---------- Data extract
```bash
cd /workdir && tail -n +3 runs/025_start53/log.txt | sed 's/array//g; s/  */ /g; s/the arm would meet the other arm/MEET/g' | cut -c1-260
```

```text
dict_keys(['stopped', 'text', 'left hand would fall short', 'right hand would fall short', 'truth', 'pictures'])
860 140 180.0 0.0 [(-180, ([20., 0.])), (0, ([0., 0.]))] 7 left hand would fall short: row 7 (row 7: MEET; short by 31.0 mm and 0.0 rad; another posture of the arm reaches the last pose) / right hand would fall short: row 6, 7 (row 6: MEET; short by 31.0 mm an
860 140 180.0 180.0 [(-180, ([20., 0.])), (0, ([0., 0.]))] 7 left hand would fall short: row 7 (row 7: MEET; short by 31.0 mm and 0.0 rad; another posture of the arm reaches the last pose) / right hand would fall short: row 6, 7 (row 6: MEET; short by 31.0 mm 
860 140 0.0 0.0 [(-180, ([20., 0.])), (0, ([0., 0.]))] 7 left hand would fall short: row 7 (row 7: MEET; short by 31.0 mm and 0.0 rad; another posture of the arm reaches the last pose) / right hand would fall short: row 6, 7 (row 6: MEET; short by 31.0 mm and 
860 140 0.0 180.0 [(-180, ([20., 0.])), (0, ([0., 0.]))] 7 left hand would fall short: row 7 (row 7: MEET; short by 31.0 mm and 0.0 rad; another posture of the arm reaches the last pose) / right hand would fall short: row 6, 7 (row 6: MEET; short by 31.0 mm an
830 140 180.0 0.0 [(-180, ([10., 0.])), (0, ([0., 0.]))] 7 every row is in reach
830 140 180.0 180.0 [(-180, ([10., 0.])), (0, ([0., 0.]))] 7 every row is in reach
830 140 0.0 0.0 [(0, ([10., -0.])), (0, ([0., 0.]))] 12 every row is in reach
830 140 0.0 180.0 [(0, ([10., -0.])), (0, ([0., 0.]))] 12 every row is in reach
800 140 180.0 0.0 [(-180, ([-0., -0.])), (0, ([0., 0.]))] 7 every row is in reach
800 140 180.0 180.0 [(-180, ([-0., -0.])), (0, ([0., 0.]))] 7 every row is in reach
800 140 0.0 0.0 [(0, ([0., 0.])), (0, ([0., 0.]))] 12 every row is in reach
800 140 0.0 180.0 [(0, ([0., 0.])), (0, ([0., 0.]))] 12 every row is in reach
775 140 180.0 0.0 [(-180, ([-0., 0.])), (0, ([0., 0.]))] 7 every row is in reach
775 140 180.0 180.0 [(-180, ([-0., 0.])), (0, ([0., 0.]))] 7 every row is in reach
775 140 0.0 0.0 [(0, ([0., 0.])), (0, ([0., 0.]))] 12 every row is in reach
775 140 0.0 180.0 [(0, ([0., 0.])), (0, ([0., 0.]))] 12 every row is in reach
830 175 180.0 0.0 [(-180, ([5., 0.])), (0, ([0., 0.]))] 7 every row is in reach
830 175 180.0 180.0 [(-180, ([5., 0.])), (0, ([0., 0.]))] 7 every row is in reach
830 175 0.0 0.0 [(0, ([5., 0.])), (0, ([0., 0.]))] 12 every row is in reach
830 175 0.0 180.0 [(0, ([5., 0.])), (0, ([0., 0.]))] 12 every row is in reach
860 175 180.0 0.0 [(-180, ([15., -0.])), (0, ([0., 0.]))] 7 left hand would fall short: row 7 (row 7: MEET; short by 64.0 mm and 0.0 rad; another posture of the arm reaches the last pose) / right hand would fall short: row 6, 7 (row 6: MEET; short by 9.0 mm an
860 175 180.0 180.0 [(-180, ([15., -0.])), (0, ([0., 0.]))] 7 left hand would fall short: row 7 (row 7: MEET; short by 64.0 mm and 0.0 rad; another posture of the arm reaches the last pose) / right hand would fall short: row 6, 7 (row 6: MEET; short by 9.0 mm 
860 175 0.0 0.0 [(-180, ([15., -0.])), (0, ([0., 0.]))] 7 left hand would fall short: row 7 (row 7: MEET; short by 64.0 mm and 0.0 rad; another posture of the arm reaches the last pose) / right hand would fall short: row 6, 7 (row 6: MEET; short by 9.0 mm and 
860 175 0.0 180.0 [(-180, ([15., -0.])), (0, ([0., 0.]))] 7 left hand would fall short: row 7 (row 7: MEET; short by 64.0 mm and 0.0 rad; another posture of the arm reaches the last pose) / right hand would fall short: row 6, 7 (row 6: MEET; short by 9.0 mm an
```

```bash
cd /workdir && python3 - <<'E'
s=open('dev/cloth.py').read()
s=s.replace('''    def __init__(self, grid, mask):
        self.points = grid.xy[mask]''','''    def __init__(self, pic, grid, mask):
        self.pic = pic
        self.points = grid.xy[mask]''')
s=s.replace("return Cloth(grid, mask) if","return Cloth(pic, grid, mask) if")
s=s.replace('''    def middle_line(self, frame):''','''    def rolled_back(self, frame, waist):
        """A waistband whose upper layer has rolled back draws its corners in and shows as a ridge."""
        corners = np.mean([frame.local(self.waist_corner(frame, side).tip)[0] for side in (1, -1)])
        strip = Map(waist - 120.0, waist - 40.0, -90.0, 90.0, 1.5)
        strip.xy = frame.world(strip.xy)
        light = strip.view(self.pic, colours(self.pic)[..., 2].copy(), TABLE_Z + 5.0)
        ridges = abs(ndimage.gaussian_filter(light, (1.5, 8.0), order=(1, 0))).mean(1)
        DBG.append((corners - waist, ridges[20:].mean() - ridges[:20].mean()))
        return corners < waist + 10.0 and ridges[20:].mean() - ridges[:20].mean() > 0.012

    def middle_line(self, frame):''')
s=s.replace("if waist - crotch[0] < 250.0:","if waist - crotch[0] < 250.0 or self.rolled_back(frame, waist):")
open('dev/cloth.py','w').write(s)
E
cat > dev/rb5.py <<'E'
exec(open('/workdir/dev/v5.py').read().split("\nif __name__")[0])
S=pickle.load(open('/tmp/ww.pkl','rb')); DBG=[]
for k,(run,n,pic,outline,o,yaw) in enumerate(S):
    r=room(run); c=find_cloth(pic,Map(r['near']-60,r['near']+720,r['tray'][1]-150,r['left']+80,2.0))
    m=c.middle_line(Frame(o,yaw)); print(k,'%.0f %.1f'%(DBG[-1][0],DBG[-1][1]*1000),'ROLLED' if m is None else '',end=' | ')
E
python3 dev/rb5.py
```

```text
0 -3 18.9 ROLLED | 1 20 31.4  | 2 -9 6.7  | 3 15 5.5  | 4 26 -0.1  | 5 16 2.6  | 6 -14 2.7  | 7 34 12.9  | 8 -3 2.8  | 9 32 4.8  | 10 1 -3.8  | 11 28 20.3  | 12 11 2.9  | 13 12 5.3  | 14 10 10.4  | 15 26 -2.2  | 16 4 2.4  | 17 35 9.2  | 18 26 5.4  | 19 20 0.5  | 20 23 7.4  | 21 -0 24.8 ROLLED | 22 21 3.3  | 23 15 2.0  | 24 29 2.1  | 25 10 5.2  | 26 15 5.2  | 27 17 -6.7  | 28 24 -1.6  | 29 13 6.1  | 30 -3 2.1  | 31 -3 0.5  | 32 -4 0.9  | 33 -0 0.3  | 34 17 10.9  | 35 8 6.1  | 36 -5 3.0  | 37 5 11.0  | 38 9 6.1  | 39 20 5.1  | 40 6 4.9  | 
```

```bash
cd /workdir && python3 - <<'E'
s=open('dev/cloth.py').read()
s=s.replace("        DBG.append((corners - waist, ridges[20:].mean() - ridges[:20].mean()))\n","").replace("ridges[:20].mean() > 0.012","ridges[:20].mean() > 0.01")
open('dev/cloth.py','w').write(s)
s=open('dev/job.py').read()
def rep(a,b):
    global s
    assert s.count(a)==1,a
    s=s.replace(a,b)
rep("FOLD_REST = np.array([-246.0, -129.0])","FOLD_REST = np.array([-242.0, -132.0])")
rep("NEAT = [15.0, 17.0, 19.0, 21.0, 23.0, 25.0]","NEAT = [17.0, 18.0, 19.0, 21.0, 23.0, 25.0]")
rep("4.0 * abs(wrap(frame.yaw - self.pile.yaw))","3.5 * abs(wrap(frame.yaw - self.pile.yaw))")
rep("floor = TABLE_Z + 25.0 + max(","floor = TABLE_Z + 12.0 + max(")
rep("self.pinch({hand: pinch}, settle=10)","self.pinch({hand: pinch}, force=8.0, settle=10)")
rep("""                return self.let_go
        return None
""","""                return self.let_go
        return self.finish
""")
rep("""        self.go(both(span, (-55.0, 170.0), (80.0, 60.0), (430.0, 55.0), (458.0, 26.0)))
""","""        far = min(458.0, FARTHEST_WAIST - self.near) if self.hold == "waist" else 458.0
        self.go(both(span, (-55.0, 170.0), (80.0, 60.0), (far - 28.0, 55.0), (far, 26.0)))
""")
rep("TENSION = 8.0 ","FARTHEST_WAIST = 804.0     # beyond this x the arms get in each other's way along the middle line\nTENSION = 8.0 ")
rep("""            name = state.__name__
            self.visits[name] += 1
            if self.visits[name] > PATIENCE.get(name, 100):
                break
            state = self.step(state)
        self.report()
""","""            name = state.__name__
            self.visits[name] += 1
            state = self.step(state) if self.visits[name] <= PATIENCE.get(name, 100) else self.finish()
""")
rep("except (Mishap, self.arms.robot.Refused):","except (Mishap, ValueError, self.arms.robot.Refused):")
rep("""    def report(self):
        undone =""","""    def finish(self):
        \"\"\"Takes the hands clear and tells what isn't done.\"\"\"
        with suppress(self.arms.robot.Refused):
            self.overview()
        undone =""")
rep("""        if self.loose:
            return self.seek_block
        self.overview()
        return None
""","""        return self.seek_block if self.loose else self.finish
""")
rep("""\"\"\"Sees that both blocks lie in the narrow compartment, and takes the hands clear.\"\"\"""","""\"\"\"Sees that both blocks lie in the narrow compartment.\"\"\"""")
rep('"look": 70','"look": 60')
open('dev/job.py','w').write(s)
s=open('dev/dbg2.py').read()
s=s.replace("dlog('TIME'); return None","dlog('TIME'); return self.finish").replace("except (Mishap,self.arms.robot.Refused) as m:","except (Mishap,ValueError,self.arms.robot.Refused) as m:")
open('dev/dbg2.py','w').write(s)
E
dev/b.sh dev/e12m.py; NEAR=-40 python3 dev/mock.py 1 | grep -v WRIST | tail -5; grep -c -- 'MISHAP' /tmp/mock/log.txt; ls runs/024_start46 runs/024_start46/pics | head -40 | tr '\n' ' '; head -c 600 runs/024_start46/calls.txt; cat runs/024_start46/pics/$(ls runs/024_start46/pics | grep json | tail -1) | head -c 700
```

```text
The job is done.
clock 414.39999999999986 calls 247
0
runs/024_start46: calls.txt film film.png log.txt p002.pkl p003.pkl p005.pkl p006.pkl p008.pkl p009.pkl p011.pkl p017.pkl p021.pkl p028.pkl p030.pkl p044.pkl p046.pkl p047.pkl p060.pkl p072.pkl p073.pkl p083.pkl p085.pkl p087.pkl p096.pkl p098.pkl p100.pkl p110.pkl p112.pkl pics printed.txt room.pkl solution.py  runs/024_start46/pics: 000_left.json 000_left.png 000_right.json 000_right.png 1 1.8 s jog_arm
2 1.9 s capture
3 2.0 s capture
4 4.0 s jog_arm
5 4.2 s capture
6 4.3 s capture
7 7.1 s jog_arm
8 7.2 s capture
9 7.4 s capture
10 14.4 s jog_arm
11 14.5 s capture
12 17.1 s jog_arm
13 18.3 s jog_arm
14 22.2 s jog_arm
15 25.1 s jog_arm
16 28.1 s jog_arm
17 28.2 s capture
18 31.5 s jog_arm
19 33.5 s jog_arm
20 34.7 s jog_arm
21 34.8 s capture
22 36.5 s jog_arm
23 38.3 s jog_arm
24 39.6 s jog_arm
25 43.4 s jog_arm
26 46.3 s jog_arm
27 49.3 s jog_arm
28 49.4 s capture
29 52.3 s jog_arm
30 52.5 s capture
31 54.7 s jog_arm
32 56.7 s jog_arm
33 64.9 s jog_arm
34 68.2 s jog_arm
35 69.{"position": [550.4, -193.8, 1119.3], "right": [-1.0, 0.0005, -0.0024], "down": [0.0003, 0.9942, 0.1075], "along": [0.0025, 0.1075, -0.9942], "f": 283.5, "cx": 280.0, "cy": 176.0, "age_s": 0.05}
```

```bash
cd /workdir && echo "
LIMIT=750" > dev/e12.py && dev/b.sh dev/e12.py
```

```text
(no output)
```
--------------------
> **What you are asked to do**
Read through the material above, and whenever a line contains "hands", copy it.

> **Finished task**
        \"\"\"Takes the hands clear and tells what isn't done.\"\"\"
rep("""\"\"\"Sees that both blocks lie in the narrow compartment, and takes the hands clear.\"\"\"""","""\"\"\"Sees that both blocks lie in the narrow compartment.\"\"\"""")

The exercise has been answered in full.